One thing I have always known is this, to be a highly effective teacher, your students need to know you care about them and feel they are someone special. To piggyback on the blog post from Angela Maiers, Listen to children. Invite them to the table. Hear their ideas. Respect their perspective. Believe they matter and can make a difference in the world. Angela is notorious for her two simple words, YOU MATTER, this says it all. So, what do kids need most from teachers? Simply stated, to have a viable connection, be a point person they feel comfortable with.
I couldn’t agree more with the author, Madeline Levine, who states, “The biggest impact you’ll have as a teacher is a relationship you establish with your student.” My first year teaching I experienced the power of believing in each and every student and how doing so made an enormous difference to every one of the second graders I taught. Thirty years later, I know what many of them are doing, where they now reside, career paths they’ve chosen, and a number of children they’ve had. I also know they remember me and know that I cared about them. To this day, I will cherish the scrapbook they (with their families) put together for me. This testament has traveled with me from classroom to classroom and school to school; every fall it reminds me to give the same level of caring to each new student that has been assigned to me.
In the elementary grades this is especially true and if you think otherwise, watch this TED Talk video with Rita Pierson:
What Kids Need the Most From Teachers
Everyone has their own style of connecting and there is no right or wrong way. Here are some suggestions to help ensure success in connecting with as many of your students as possible:
1. Catch kids when they’ve accomplished something and acknowledge their success. Almost like catch them when they are good, except this is more about them than their behavior.
2. Connect in the morning or at the beginning of each period. In our school, we use the Capturing Kids Hearts by the Flippen Group and greet each student with a handshake as they enter the classroom.
3. Share something good. Make time every day for your students to share, whether trivial or monumental, this is a great way to get to know your students and adds an element of caring and sharing.
4. Don’t overdo the rules. Again, from the Flippen Group, our school uses a social contract that is created by the students and everyone signs it and it is posted in a predominate location in each classroom.
5. Remember in order to get respect, you need to give it.
6. Work on planned ignoring. If a student is acting out just for attention, focus on the student doing the right thing and ignore the negative as much as possible.
7. Take advantage of out of the classroom time. Homeroom, walking in the hall, lunch, recess, special area classes and dismissal are great occasions to spend some extra time with students and interact in a less structured way.
8. Encourage creativity and thinking outside of the box.

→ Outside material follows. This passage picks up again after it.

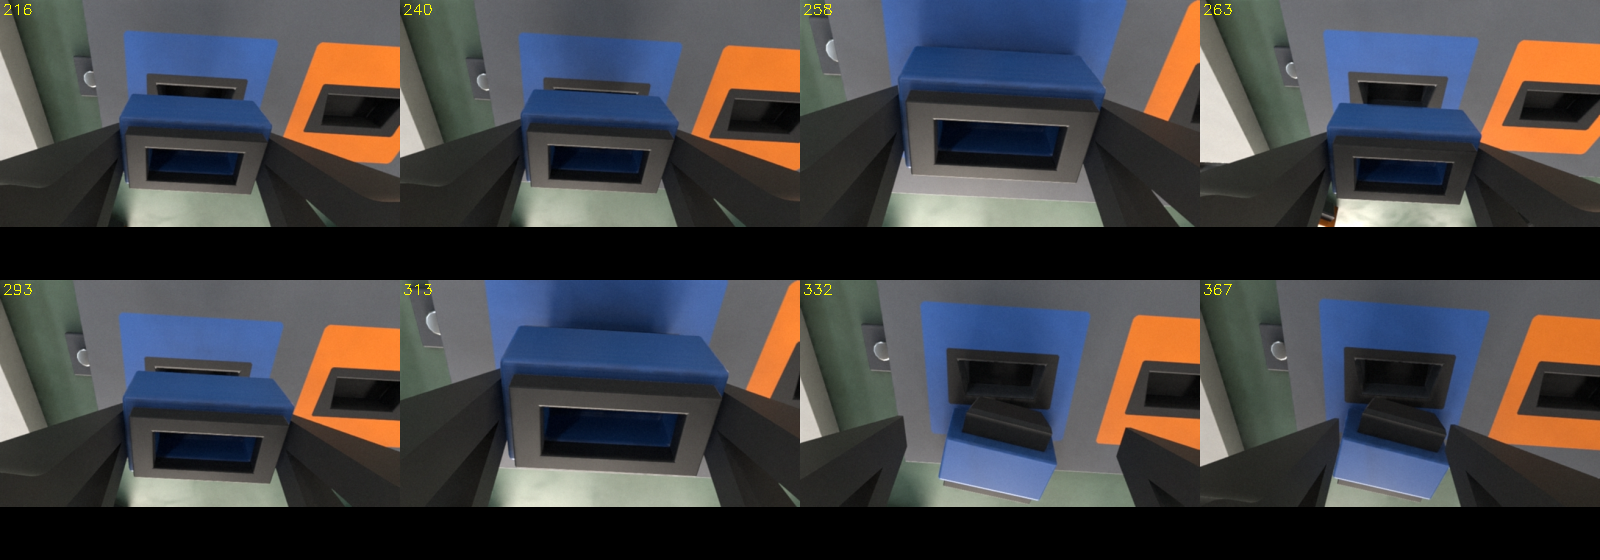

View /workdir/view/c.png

9. Writing a quick note on a sticky or having written dialogue in a journal is a great way to personalize the learning.
10. Celebrate the diversity in your class and recognize all the different talents.
11. Gear instruction to students’ interests. Give choices, whether it is in choosing a book or how a child reports on a book, options are important.
12. Relax, kids know when we are uptight.
13. Take short breaks to breathe and let students regroup when necessary.
14. Learn the strengths of all of your pupils and let them shine.
15. Be patient. Remember, we all have different comfort zones and you can not force a connection.
16. Diffuse awkward and uncomfortable situations with humor.
17. Give ample time for cooperative group work and spend quality time with the different groups.
18. Encourage risk taking and honor those that are not yet able to take the leap.
19. Build a climate of “belonging” for all students, which will obviously mean different things for different students.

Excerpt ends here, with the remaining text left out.